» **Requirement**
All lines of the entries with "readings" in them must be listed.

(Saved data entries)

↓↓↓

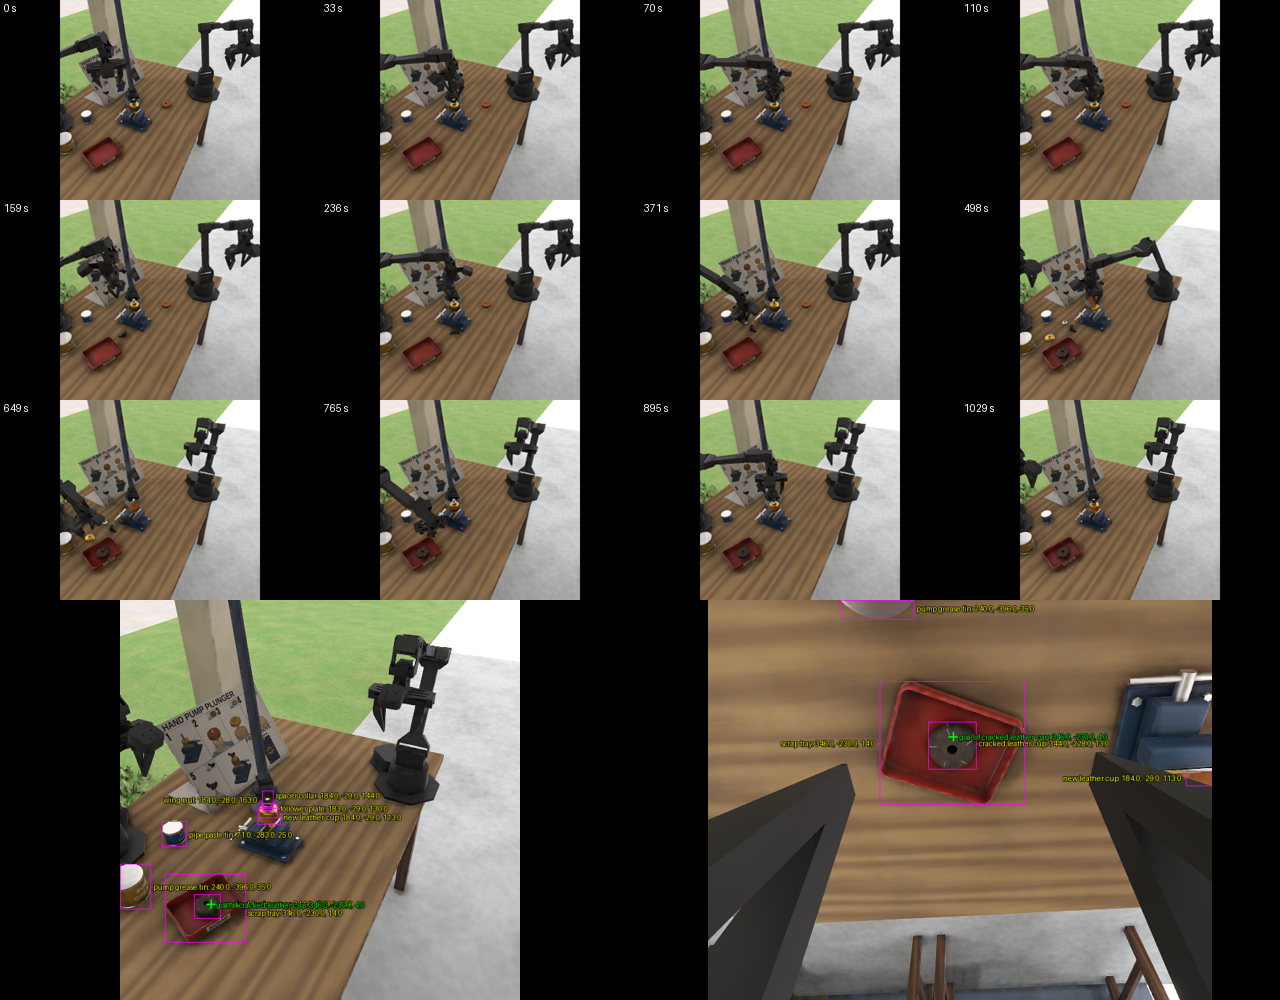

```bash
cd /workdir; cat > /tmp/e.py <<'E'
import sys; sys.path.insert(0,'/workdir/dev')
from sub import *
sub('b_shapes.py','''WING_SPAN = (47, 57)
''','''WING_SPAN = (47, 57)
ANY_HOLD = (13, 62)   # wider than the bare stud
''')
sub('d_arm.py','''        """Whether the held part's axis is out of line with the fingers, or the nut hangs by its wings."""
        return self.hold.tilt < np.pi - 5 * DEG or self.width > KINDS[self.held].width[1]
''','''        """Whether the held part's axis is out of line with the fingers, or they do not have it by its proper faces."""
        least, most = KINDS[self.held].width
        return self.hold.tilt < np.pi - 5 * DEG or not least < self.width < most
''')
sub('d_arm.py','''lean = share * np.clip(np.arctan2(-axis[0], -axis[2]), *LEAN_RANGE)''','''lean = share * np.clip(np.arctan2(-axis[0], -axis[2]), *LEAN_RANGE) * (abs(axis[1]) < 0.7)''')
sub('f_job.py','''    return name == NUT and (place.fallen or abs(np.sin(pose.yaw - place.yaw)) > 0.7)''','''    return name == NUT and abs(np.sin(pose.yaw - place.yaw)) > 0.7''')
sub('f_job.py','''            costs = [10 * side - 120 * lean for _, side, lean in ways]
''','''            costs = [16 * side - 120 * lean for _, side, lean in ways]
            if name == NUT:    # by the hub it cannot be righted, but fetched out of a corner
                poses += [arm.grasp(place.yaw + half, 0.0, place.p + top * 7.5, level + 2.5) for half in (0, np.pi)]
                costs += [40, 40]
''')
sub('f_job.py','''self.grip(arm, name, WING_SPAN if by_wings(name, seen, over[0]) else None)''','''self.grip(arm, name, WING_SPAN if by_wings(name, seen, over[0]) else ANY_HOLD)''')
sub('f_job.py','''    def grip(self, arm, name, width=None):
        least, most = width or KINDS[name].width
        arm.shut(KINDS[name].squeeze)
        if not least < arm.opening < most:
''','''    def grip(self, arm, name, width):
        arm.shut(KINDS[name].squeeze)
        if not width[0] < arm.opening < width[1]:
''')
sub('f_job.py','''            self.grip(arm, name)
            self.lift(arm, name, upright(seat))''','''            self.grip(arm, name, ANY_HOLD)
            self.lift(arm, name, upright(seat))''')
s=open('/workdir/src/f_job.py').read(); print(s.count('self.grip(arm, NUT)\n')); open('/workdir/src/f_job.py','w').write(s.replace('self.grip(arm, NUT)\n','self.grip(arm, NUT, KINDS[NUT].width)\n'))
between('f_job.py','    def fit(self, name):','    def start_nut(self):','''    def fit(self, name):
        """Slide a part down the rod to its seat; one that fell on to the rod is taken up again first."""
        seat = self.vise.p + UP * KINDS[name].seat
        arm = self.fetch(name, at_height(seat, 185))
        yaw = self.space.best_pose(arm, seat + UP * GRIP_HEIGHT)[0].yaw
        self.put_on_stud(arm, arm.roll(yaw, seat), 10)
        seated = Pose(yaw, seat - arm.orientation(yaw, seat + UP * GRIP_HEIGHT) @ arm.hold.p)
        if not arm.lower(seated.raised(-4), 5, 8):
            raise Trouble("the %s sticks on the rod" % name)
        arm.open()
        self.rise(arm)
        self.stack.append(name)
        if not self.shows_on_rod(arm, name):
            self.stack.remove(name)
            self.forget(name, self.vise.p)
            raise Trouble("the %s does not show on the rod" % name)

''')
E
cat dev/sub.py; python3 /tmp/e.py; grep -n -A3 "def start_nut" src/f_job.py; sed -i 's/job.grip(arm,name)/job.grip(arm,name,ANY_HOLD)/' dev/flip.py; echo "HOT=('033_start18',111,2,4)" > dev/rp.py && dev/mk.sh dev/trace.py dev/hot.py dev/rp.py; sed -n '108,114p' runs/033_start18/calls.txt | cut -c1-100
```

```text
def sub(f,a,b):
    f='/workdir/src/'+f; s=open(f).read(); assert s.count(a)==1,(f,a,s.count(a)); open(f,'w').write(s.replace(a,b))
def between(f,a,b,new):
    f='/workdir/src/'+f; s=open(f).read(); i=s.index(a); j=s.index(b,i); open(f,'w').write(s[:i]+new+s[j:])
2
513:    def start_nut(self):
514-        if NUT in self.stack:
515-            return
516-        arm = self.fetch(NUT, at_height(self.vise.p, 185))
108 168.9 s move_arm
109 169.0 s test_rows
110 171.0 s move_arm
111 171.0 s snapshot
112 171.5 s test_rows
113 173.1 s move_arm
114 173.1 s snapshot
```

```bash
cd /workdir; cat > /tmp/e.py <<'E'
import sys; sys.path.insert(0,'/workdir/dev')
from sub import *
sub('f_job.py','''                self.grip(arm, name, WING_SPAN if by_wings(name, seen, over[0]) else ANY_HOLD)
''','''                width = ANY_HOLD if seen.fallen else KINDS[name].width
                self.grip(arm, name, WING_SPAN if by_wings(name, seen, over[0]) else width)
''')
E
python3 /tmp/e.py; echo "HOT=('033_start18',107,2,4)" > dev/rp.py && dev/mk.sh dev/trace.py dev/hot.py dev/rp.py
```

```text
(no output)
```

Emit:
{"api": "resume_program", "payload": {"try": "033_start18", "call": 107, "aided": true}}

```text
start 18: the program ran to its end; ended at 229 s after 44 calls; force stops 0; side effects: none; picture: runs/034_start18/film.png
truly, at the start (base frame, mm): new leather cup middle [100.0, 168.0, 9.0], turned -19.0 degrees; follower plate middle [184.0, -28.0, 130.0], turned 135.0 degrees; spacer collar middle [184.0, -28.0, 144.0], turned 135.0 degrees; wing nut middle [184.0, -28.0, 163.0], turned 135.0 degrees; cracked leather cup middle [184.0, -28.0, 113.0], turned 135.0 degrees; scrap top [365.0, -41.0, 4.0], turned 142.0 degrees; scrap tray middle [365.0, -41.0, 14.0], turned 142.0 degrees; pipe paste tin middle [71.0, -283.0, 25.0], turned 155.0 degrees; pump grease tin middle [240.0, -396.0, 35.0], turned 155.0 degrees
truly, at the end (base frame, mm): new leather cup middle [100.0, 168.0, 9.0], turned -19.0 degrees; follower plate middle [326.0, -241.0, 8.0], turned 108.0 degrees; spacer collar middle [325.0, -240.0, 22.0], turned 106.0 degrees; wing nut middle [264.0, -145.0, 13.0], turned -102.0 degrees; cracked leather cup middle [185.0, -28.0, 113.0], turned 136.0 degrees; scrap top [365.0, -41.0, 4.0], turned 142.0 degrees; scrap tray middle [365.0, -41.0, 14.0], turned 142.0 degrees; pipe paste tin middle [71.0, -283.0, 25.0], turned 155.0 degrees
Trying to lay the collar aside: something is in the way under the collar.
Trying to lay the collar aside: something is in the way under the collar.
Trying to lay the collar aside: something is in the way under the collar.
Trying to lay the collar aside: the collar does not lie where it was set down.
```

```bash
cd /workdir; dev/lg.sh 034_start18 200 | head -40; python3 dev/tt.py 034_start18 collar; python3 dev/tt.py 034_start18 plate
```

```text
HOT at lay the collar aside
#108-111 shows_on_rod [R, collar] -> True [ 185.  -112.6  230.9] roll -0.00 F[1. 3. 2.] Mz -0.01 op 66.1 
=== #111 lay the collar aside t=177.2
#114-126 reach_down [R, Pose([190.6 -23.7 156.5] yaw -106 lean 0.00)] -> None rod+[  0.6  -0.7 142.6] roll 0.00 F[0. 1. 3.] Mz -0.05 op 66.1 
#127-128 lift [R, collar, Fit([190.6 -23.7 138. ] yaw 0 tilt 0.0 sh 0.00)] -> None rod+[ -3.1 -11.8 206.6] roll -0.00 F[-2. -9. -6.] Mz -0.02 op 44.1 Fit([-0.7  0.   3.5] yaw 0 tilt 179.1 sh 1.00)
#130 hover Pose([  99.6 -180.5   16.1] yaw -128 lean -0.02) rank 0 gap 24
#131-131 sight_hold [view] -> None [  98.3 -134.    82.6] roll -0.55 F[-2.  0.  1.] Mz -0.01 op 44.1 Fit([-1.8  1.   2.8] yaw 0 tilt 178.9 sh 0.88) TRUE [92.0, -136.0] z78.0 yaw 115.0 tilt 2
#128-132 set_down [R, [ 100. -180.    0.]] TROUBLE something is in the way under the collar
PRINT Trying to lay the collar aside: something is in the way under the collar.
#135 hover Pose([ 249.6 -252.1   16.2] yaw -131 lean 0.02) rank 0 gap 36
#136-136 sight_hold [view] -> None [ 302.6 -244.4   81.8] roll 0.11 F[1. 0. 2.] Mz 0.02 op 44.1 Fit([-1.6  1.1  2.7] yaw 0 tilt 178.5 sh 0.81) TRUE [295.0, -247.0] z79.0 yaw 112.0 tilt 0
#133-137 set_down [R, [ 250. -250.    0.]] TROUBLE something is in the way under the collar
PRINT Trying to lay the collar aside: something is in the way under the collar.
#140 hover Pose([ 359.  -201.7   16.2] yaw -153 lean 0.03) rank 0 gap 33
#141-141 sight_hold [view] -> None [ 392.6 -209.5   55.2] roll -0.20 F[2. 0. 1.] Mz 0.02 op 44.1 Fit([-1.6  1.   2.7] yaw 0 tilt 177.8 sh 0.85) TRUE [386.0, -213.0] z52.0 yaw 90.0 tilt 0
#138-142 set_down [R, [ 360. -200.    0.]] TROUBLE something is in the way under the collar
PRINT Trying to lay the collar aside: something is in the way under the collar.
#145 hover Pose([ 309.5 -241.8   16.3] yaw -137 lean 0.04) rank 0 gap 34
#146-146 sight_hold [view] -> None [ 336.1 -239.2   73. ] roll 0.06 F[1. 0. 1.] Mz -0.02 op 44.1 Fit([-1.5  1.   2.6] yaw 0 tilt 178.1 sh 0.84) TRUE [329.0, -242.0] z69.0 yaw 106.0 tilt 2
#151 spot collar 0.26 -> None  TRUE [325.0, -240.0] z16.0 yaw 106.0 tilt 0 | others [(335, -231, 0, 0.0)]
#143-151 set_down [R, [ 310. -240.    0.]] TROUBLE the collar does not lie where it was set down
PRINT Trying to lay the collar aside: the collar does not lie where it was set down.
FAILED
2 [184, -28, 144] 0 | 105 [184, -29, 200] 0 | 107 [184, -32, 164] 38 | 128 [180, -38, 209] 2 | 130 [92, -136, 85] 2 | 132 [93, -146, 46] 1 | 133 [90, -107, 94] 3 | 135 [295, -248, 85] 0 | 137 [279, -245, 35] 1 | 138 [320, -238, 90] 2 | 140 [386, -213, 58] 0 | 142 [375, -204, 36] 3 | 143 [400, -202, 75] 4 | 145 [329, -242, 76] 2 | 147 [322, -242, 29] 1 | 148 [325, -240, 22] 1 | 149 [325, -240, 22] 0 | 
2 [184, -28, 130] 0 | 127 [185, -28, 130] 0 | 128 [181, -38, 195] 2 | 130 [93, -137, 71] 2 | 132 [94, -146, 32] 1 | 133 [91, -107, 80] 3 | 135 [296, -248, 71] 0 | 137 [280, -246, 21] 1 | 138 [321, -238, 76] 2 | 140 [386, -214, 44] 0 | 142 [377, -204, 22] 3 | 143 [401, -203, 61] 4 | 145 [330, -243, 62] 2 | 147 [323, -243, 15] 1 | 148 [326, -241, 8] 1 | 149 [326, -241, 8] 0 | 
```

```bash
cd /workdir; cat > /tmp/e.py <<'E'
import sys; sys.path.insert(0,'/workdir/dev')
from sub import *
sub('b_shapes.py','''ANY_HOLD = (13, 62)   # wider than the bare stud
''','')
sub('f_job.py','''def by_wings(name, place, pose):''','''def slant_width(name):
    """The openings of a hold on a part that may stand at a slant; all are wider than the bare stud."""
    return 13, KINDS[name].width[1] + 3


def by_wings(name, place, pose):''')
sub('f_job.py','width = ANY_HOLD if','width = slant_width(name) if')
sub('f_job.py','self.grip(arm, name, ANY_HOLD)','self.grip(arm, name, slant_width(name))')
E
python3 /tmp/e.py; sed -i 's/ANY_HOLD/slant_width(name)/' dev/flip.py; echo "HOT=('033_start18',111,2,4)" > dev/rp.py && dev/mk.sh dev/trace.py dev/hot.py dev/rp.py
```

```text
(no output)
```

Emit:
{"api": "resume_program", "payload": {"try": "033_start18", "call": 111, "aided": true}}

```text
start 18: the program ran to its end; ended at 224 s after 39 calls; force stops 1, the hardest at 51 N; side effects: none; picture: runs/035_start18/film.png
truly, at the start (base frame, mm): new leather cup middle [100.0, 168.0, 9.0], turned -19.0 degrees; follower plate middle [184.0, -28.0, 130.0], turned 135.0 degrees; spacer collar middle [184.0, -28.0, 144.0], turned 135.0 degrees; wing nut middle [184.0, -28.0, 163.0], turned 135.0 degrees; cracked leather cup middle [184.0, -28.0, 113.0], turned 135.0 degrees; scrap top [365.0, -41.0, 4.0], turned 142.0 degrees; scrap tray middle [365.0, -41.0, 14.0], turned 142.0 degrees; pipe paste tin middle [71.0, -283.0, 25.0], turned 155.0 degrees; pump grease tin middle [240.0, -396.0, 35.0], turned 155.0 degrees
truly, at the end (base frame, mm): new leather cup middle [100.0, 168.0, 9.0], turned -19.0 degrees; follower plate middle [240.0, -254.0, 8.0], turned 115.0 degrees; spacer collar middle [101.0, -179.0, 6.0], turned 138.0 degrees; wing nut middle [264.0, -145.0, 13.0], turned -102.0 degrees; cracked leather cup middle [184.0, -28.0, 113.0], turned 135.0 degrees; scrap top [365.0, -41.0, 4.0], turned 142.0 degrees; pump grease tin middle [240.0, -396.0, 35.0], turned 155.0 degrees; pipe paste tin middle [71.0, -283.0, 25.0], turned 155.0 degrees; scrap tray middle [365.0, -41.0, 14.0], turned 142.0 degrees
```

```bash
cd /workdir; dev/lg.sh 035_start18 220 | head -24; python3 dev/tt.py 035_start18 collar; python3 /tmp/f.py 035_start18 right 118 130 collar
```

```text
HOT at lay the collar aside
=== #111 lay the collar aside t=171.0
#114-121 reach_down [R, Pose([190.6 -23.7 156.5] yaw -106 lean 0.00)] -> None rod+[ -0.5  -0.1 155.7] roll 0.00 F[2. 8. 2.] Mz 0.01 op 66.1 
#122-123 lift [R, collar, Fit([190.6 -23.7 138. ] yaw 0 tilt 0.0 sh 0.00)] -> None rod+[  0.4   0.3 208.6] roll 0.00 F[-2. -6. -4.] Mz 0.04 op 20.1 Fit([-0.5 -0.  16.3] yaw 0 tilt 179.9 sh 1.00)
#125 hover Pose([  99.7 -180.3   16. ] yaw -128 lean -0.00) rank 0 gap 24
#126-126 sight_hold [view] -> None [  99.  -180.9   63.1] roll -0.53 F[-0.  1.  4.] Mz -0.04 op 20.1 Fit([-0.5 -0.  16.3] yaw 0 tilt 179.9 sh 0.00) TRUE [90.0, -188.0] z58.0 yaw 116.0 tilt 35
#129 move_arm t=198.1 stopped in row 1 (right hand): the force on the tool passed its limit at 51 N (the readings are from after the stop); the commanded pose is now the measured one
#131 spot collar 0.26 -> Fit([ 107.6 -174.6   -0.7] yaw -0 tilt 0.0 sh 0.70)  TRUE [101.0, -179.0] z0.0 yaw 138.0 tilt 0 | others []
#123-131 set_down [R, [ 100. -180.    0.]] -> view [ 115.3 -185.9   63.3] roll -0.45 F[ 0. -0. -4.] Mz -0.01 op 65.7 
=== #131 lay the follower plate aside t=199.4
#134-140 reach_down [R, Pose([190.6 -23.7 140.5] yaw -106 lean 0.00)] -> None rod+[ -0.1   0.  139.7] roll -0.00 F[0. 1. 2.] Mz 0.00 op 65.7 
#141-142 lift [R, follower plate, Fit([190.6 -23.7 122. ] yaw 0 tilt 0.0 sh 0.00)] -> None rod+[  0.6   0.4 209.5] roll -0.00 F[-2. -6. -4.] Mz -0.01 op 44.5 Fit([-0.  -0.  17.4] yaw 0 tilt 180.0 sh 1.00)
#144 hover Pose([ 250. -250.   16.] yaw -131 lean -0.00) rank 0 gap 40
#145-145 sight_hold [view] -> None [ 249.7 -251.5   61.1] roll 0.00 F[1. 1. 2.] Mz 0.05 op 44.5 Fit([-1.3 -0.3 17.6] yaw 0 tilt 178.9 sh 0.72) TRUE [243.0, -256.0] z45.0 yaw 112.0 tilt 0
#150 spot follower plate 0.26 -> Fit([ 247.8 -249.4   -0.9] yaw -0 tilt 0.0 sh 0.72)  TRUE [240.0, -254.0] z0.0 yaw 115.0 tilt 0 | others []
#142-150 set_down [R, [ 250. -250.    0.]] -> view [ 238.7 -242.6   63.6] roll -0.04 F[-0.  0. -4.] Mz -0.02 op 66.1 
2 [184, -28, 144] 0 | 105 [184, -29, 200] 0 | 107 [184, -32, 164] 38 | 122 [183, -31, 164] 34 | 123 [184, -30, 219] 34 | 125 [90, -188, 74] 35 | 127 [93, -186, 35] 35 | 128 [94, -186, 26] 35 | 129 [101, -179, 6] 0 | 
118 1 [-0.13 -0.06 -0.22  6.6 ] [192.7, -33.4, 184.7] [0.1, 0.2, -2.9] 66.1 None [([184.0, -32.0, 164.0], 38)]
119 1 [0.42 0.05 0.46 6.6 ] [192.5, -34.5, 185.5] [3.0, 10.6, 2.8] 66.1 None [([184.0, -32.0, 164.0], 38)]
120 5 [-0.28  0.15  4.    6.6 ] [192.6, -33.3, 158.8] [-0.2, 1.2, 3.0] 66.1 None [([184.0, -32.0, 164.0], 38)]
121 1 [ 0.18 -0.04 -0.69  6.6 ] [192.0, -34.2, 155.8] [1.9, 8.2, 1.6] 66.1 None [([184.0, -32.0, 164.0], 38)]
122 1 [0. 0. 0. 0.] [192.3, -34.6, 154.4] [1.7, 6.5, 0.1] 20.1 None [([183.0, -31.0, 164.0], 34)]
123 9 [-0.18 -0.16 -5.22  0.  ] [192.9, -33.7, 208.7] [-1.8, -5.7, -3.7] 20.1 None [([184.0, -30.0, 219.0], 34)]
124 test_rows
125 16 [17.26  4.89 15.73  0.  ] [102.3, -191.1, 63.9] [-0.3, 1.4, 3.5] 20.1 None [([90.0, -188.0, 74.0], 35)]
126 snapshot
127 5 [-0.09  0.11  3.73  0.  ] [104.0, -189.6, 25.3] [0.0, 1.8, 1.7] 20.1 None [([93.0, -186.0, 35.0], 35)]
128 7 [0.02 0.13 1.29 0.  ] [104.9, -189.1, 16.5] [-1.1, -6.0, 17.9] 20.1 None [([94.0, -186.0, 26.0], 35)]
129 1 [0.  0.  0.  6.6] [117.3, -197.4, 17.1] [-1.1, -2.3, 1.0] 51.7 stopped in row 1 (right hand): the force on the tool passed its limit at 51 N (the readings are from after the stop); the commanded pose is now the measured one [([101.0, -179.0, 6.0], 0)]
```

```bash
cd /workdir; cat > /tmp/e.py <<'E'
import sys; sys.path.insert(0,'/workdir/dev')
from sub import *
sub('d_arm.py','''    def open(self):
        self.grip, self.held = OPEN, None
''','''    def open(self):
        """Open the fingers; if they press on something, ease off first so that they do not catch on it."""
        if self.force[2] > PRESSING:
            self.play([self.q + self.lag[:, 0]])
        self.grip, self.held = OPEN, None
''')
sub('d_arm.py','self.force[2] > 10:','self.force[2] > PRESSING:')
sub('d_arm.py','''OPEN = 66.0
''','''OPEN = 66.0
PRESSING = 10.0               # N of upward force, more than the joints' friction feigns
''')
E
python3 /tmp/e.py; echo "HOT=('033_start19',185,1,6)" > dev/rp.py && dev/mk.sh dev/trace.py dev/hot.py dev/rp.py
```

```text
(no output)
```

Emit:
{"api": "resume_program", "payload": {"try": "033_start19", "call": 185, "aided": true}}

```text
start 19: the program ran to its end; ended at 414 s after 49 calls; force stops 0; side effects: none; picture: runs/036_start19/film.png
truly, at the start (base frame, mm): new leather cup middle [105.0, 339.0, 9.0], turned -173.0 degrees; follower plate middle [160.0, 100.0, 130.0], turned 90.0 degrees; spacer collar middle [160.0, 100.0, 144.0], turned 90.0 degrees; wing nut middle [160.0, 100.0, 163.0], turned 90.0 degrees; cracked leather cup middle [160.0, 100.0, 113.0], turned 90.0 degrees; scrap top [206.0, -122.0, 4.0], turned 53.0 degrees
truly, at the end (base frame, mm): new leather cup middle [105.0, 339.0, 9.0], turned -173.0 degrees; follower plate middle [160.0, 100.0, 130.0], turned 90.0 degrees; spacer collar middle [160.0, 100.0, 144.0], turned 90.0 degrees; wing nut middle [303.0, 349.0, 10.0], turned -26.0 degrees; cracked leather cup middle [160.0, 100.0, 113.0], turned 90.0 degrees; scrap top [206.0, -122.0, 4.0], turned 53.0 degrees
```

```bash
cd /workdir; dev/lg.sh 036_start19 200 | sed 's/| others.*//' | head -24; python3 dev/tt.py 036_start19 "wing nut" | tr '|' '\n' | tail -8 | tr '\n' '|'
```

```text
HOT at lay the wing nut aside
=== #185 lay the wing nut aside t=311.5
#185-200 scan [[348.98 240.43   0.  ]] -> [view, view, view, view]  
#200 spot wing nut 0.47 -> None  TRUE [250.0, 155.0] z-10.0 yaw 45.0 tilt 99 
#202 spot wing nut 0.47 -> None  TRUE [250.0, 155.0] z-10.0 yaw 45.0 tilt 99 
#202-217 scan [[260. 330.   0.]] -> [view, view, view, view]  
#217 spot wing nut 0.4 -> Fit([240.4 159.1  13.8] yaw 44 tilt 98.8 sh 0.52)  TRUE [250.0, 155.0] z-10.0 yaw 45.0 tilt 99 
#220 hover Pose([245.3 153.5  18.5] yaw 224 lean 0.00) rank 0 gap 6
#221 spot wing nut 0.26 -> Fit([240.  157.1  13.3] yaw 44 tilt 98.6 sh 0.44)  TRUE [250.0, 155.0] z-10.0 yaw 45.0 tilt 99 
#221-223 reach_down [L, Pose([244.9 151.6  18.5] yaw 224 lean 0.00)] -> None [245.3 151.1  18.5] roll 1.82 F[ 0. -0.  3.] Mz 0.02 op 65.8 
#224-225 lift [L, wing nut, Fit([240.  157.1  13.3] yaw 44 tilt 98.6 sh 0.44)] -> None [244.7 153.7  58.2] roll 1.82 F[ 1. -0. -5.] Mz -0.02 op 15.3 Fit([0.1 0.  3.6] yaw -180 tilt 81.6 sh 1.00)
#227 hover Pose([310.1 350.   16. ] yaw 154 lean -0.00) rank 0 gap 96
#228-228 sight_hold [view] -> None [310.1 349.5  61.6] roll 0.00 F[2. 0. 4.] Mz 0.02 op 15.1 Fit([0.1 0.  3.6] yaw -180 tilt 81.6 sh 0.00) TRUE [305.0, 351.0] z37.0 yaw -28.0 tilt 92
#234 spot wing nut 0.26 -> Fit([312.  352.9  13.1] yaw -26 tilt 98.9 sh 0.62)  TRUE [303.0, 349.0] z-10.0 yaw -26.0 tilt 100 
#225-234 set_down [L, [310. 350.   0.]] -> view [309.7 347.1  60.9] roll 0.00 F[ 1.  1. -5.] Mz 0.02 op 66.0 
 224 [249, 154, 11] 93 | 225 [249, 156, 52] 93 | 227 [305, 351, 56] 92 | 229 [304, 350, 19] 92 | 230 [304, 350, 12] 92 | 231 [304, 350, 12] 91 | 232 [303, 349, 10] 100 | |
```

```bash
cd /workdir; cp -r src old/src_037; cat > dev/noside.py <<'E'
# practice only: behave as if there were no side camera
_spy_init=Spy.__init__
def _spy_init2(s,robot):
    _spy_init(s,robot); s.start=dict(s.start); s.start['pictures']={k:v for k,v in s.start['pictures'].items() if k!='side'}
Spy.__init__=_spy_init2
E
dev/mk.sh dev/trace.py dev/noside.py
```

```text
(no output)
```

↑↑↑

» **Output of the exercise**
#129 move_arm t=198.1 stopped in row 1 (right hand): the force on the tool passed its limit at 51 N (the readings are from after the stop); the commanded pose is now the measured one
129 1 [0.  0.  0.  6.6] [117.3, -197.4, 17.1] [-1.1, -2.3, 1.0] 51.7 stopped in row 1 (right hand): the force on the tool passed its limit at 51 N (the readings are from after the stop); the commanded pose is now the measured one [([101.0, -179.0, 6.0], 0)]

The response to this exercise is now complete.